Brief responses to your added questions:

For longer work, you'll have to aim more at new questions, this shouldn't become a complex state-full thread themed "Help Sjoerd finish his design from start to finish"

##Brief responses to your added questions:## For longer work, you'll have to aim more at new questions, this shouldn't become a complex state-full thread themed "Help Sjoerd finish his design from start to finish"

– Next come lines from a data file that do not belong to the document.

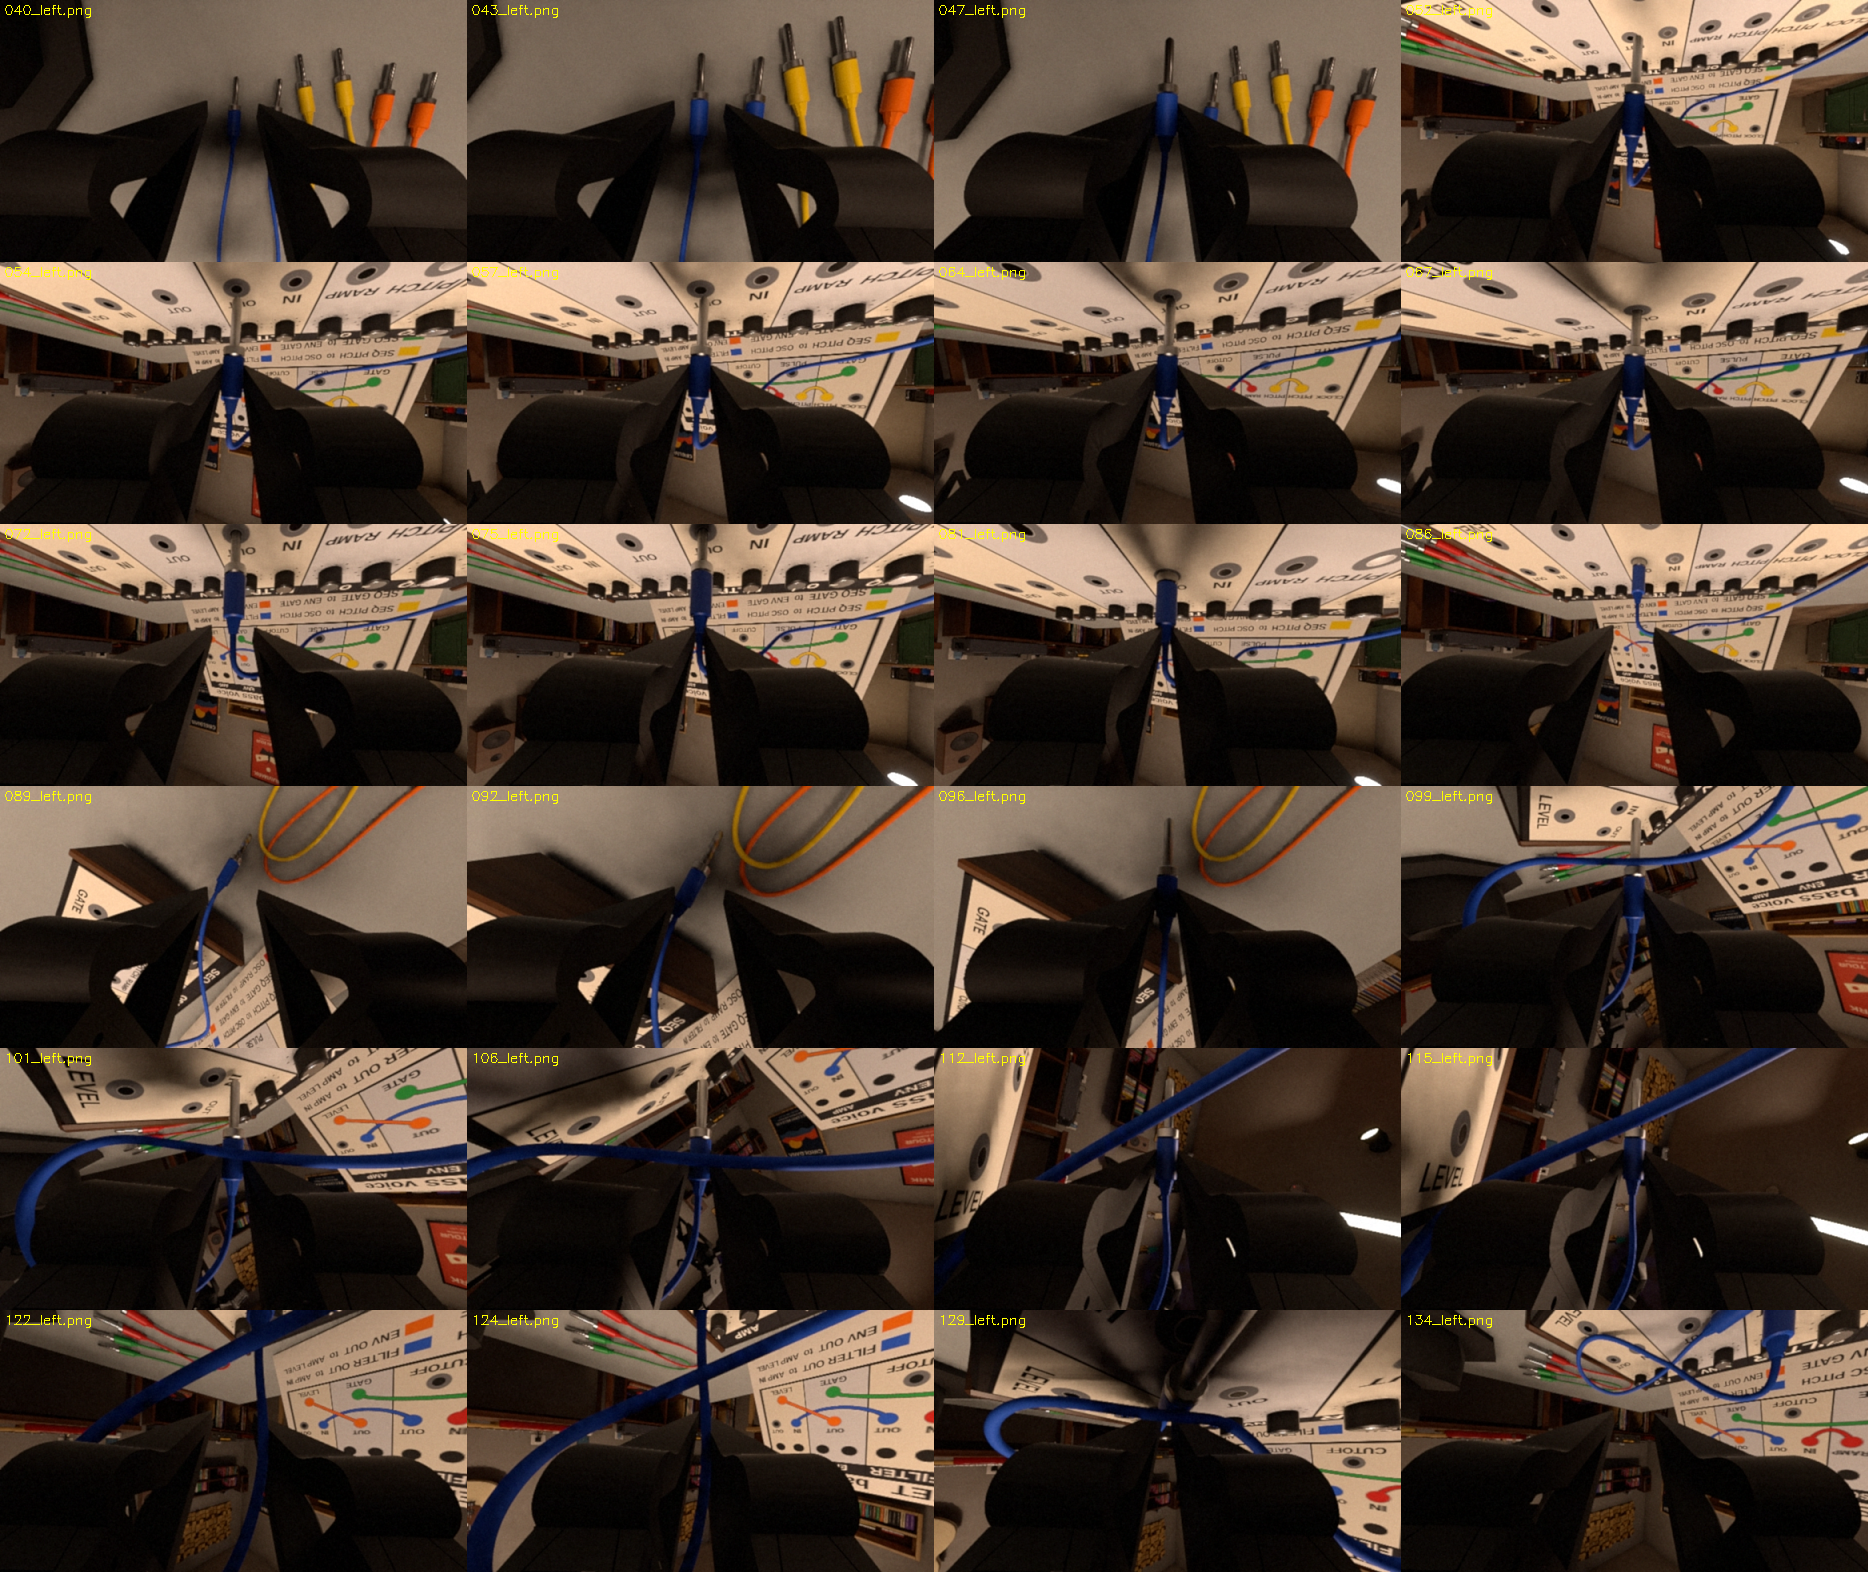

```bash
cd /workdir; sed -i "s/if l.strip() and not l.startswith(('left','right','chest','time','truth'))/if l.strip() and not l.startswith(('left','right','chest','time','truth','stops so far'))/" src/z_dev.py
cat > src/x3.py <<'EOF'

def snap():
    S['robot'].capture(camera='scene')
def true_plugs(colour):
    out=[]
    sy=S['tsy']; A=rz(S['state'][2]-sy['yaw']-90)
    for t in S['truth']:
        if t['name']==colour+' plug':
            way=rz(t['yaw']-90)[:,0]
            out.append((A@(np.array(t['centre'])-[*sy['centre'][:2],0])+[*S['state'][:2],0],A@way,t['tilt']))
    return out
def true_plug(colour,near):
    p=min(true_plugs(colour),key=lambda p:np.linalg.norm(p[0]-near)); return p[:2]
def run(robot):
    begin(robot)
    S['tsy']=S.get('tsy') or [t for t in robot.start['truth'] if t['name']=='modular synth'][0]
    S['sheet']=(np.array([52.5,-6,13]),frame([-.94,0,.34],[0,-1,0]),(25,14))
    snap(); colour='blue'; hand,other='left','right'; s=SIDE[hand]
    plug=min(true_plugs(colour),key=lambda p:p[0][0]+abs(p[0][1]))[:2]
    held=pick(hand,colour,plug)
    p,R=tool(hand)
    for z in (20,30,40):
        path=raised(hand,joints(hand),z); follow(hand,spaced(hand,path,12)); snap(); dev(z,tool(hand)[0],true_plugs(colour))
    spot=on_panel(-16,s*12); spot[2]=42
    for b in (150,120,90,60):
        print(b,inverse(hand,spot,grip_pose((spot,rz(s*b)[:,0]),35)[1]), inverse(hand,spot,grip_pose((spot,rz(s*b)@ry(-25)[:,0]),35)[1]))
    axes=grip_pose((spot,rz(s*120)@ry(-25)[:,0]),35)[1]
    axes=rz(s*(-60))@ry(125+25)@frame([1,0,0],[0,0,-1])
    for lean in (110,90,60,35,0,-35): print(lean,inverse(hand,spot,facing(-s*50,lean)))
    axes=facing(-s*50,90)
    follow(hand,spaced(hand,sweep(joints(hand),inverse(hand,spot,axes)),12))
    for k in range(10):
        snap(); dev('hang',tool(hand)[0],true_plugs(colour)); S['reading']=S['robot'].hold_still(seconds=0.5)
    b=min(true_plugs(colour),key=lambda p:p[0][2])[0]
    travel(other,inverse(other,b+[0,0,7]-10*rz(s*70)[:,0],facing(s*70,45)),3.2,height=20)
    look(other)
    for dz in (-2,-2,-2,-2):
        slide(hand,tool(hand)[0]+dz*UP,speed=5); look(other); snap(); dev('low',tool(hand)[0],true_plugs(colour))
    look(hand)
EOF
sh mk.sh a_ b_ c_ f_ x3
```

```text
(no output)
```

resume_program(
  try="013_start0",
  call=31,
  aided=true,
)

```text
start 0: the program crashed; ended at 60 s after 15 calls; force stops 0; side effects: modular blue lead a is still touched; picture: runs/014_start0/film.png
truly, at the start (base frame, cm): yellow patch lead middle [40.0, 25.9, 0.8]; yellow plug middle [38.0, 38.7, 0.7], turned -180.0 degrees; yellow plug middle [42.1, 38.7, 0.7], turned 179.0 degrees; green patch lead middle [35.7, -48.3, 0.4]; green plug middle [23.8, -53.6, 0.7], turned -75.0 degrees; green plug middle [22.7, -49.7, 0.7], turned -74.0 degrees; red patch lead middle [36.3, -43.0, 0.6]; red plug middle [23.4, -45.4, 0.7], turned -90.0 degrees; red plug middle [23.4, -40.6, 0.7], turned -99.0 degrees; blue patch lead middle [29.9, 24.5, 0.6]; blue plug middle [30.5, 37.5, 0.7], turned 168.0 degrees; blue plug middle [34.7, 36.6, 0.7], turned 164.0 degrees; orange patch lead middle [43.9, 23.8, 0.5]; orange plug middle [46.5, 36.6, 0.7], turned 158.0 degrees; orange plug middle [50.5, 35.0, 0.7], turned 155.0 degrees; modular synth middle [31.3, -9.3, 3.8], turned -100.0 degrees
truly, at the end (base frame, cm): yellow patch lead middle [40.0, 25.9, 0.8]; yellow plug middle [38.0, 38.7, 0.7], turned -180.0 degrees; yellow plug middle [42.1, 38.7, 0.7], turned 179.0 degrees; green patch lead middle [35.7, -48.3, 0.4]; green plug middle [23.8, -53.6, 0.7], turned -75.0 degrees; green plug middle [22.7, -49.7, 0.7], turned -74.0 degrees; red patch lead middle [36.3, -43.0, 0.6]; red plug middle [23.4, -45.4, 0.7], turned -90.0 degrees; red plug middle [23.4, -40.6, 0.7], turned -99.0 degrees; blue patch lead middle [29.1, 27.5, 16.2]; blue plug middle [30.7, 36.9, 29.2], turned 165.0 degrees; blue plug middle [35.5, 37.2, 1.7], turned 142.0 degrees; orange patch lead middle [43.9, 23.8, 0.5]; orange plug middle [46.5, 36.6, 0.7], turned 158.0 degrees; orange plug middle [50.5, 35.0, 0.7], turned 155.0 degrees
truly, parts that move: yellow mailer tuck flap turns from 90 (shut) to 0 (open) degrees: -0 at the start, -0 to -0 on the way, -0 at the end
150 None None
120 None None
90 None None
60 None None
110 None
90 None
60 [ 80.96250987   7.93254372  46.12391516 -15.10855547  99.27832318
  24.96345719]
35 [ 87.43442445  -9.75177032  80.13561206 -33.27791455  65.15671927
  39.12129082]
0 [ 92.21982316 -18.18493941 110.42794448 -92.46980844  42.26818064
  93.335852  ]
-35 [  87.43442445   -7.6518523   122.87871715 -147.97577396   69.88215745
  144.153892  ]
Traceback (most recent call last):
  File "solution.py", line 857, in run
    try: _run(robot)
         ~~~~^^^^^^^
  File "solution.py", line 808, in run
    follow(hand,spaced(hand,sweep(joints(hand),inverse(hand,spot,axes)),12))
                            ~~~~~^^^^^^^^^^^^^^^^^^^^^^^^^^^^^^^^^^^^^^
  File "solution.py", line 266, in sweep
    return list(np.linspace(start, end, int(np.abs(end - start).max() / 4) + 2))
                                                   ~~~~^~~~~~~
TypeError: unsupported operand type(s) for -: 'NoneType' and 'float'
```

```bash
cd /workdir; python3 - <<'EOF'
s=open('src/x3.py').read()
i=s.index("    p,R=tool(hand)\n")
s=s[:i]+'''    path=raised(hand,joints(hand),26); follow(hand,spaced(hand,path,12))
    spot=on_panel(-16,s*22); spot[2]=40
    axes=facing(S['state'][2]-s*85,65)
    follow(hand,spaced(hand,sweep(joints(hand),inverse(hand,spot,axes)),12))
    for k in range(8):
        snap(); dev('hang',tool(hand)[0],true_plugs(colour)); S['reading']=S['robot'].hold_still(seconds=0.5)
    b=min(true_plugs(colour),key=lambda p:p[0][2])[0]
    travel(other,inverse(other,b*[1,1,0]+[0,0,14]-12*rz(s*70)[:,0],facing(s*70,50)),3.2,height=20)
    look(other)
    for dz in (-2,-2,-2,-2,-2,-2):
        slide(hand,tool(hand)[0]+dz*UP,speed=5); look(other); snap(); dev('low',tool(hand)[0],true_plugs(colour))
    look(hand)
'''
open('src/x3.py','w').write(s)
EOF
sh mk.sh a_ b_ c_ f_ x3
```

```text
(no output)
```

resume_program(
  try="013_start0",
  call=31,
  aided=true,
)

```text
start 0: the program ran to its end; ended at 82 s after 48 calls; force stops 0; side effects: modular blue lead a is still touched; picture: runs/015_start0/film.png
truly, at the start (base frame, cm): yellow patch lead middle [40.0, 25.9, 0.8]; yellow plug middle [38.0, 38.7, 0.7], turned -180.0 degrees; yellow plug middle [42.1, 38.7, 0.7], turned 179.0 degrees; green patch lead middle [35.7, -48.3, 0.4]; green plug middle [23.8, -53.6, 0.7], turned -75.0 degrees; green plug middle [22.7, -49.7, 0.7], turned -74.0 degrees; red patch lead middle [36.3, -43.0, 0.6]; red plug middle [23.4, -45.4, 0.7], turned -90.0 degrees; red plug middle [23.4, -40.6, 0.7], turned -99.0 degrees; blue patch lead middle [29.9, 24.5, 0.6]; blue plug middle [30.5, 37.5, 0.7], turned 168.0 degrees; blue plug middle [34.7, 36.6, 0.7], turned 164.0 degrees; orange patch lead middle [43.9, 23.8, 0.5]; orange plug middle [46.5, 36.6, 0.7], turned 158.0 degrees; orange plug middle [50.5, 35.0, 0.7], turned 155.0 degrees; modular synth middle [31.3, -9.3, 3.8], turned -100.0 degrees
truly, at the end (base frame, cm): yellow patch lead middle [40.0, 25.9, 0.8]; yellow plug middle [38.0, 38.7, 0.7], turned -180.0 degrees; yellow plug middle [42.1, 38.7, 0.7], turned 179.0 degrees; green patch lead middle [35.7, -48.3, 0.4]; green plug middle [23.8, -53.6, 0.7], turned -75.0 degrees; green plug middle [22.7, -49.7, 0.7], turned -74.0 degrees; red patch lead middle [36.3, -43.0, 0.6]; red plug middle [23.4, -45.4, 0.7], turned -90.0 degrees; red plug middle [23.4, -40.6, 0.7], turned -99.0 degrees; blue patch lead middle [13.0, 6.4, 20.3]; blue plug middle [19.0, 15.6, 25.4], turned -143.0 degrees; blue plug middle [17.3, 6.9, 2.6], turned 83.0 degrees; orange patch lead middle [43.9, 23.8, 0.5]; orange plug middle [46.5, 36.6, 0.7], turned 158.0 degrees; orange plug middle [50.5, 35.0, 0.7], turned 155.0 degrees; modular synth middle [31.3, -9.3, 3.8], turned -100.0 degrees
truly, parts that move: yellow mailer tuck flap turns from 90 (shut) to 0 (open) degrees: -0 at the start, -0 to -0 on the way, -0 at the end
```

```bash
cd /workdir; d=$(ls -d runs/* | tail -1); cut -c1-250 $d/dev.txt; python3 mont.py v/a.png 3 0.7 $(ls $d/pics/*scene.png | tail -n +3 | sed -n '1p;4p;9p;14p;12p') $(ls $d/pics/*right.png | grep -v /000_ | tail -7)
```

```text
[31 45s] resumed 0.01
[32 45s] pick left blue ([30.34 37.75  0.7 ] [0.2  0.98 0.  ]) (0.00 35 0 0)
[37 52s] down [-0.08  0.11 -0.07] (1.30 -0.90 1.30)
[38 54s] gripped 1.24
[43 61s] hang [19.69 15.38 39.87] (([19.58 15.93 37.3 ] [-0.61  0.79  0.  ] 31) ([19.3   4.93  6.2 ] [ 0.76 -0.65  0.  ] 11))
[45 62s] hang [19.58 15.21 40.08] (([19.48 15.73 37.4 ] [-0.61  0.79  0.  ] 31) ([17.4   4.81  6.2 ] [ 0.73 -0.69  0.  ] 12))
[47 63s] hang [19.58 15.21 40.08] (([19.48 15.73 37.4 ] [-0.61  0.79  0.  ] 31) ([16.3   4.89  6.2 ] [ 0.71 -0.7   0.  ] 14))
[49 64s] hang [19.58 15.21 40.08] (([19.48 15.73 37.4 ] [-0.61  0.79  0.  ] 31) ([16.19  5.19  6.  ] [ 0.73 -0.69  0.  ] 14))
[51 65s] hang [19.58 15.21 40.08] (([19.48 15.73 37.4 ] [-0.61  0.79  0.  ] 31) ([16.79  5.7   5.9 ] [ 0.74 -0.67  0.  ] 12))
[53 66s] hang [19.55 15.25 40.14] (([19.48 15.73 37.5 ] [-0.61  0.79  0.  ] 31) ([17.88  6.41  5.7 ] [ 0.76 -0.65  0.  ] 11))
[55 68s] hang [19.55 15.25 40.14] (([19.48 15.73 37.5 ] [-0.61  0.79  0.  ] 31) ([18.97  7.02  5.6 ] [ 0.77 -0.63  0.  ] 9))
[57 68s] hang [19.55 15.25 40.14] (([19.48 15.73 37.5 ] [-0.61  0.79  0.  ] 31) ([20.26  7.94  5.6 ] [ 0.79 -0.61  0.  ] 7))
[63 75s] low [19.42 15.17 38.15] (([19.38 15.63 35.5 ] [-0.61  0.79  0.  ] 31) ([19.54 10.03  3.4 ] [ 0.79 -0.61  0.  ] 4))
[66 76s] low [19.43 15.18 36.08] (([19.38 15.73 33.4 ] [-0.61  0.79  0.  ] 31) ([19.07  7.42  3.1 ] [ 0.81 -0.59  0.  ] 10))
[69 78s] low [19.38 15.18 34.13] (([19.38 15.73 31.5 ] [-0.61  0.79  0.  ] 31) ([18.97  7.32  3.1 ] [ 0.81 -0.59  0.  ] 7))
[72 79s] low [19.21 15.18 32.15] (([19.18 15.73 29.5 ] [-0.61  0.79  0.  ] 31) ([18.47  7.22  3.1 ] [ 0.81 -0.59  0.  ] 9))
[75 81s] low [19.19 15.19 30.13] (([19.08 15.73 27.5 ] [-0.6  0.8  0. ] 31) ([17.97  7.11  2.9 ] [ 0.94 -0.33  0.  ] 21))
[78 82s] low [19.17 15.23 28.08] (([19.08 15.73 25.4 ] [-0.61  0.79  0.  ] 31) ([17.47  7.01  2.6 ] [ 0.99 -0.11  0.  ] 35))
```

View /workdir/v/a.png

1. The main reason I wouldn't use the 78-types is the high current it draws itself, it can be protected sufficiently by a TVS and a filter. It may be wise for a 24V design to find something a bit more in the direction of 40Vmax, to allow you vehicle voltage to fluctuate upto at least 34V before your protection starts clamping. 1b. Those TVS should work, but make sure you get their clamping voltage a ways beyond your maximum expected normal use voltage, but at least a few volts below the lowest Vmax of your electronics. Try to think about elements that limit the peak pulse to, or preferably way below, 40A. You can use a polyfuse, or the added filter-damping fuse for that.
2. It should be fine without opto's, if you have a nice noise source you can stress test it in-lab. A drill driving a medium-size DC motor with a low-voltage source in series might give you a nice worst-case test signal. Or it might not.
3. The transistors switch in a sense when you let them saturate. With 4.7k they should be able to pull much more than 70mA and still saturate, when the resistors are connected to a 5V signal. If you want more details there's a lot about that on this site.
4. You can add a small resistor as a sort of extra filter, with or without a ferrite bead for the high frequency stuff. But that will require extra capacitance. It is smart to add a 22nF to 100nF bypass capacitor to any digital chip, to supply switching currents locally. There's also a lot about this on this website. Adding a current-limiting resistor to an MCU is a very strange practise. Especially for 200mA on a Tiny45. If your Tiny45 is pulling an average current of 200mA it's broken and your relay can be discarded anyway. Digital chips, if not filtered, get connected directly, because "we" trust them to behave. Unless we know otherwise.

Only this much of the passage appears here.